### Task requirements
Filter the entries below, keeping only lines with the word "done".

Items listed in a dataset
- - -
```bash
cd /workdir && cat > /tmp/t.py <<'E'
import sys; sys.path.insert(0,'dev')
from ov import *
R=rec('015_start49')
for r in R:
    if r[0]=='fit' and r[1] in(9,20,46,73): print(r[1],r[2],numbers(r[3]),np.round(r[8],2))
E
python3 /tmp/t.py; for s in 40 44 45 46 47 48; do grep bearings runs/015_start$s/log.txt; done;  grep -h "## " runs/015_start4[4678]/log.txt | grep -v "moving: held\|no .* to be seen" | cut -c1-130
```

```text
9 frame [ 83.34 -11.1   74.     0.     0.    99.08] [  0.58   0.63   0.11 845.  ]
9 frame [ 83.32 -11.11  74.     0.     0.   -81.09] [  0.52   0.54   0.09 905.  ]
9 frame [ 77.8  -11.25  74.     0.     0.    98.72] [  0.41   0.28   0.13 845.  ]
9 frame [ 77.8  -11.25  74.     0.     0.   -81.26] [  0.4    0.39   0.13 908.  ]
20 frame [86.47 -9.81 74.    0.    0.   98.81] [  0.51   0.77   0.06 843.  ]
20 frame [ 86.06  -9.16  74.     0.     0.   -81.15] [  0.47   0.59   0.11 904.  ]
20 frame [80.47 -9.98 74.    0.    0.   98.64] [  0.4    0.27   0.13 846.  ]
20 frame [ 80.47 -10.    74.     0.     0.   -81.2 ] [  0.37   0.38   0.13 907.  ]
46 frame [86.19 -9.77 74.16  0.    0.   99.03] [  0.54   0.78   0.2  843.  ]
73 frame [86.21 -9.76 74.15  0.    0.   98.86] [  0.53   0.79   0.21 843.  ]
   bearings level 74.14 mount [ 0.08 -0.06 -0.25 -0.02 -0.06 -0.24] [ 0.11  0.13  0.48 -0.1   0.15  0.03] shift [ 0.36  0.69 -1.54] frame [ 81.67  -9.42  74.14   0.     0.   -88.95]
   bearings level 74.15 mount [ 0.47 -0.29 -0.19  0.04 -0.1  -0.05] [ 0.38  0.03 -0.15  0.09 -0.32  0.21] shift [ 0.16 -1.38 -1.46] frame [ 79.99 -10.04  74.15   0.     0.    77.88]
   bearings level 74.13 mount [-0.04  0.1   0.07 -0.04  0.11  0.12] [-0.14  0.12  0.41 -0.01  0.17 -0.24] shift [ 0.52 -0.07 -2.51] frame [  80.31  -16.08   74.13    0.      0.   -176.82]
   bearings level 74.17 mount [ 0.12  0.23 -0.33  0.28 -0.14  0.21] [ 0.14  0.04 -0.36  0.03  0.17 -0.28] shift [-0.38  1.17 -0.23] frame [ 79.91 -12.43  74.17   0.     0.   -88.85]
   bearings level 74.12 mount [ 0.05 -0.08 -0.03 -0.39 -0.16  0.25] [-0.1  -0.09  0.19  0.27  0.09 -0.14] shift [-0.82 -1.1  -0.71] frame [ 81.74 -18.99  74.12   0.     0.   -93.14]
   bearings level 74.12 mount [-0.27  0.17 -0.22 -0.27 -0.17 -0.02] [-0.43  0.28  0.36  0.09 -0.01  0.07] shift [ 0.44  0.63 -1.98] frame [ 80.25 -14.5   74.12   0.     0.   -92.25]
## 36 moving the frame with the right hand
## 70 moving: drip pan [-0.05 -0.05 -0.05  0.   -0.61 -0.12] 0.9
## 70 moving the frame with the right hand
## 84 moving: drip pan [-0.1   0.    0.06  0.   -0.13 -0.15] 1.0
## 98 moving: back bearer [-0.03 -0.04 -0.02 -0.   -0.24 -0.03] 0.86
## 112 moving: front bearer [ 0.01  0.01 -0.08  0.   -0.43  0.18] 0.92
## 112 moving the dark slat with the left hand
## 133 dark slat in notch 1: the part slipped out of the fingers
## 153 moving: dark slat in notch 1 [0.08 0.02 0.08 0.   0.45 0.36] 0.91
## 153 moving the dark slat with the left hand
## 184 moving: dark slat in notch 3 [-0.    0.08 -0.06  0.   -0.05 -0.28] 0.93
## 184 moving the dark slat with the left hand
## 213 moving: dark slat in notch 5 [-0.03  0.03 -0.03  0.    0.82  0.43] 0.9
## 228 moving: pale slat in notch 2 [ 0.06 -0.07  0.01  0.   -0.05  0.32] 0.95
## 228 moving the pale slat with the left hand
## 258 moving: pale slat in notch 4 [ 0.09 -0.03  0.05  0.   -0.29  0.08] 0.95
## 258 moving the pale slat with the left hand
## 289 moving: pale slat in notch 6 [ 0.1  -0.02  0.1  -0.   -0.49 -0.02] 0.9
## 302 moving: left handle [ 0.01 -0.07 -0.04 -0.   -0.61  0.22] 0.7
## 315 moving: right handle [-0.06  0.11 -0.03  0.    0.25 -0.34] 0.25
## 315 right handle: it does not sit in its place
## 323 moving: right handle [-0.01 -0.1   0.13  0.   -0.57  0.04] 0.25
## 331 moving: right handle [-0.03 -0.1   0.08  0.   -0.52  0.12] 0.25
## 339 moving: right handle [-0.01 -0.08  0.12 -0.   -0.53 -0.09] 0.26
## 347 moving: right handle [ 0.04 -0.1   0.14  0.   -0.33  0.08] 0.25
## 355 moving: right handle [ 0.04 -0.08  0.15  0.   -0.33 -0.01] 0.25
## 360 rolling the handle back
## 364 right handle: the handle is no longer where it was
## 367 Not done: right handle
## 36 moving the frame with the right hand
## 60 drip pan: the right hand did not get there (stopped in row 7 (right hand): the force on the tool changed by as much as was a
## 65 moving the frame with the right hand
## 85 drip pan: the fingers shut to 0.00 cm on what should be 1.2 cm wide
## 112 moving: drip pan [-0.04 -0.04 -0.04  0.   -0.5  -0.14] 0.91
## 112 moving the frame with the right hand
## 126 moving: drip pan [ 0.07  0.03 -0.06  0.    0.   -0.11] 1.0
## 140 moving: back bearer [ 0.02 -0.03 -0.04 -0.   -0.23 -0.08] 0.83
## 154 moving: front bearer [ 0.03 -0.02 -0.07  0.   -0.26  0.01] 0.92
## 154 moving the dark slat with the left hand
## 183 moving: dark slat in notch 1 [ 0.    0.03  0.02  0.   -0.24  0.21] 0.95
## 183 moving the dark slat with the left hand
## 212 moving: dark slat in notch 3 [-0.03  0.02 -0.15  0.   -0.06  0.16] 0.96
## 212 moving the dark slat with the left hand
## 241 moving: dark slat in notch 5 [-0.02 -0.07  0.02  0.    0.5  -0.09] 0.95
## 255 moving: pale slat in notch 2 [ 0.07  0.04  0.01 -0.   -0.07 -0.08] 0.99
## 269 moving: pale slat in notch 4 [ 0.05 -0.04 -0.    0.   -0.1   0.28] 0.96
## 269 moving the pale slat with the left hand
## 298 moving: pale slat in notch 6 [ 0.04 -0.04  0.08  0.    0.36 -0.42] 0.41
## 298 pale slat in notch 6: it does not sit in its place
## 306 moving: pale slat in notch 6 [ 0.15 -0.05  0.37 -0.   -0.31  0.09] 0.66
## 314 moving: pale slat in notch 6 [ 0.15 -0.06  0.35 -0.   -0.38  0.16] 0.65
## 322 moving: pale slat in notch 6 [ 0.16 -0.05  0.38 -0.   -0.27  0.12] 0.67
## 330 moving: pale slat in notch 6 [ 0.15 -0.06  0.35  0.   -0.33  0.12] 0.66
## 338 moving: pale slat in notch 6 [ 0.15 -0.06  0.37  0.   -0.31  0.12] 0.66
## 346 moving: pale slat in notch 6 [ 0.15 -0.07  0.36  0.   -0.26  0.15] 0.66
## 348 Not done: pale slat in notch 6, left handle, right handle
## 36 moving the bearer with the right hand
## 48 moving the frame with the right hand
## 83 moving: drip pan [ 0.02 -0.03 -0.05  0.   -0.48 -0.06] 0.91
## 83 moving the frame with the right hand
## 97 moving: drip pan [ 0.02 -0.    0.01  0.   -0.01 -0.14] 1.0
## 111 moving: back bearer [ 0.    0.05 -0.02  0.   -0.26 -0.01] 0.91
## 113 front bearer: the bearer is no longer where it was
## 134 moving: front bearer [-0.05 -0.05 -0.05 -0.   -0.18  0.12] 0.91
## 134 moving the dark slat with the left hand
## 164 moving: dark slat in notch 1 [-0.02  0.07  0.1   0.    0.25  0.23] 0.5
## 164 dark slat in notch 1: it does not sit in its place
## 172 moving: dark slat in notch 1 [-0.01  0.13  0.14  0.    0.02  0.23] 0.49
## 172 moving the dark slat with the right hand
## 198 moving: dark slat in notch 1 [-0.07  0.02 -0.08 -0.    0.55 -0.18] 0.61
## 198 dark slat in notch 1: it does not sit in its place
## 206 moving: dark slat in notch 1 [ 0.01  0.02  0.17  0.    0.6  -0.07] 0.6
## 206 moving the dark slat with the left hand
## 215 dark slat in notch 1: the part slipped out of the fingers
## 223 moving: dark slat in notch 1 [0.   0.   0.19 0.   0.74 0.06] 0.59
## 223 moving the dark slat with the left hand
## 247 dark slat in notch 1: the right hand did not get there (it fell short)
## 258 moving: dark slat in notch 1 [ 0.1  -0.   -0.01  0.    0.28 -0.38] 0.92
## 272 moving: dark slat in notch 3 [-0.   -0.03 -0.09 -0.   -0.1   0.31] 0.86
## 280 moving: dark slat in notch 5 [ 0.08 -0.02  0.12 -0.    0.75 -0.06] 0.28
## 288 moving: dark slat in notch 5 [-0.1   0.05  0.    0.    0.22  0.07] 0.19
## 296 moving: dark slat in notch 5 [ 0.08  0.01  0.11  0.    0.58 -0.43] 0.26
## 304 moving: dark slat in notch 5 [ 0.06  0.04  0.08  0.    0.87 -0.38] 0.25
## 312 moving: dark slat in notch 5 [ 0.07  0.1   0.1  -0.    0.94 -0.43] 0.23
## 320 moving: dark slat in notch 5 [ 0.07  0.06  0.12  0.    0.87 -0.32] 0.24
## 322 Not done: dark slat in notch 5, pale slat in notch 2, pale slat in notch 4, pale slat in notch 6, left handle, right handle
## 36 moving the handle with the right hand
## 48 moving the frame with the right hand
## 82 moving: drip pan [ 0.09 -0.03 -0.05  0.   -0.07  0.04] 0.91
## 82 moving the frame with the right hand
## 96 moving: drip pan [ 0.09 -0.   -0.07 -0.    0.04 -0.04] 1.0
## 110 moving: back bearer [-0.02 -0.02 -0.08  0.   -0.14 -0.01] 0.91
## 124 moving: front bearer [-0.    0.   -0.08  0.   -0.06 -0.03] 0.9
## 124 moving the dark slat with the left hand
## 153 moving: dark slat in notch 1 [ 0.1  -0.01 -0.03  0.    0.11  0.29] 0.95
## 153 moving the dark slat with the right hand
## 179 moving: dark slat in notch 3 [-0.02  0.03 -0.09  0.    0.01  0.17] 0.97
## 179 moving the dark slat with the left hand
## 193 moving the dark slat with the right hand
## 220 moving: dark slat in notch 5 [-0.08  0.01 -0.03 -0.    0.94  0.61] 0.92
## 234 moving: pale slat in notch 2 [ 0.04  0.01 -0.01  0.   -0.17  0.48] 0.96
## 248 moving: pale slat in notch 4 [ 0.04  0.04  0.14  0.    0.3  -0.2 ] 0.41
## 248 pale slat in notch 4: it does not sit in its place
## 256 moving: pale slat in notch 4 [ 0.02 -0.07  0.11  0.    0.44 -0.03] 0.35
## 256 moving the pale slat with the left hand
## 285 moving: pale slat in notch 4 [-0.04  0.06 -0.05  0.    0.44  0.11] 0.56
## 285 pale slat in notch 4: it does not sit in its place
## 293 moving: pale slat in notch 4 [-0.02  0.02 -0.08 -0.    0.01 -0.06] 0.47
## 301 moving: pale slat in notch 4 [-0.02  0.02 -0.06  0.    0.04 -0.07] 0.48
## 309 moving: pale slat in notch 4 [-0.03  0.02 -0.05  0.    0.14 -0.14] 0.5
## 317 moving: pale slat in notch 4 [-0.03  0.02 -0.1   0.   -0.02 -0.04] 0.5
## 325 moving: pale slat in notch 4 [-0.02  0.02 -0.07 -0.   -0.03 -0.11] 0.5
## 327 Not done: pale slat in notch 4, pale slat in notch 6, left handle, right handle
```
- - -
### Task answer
python3 /tmp/t.py; for s in 40 44 45 46 47 48; do grep bearings runs/015_start$s/log.txt; done;  grep -h "## " runs/015_start4[4678]/log.txt | grep -v "moving: held\|no .* to be seen" | cut -c1-130
## 367 Not done: right handle
## 348 Not done: pale slat in notch 6, left handle, right handle
## 322 Not done: dark slat in notch 5, pale slat in notch 2, pale slat in notch 4, pale slat in notch 6, left handle, right handle
## 327 Not done: pale slat in notch 4, pale slat in notch 6, left handle, right handle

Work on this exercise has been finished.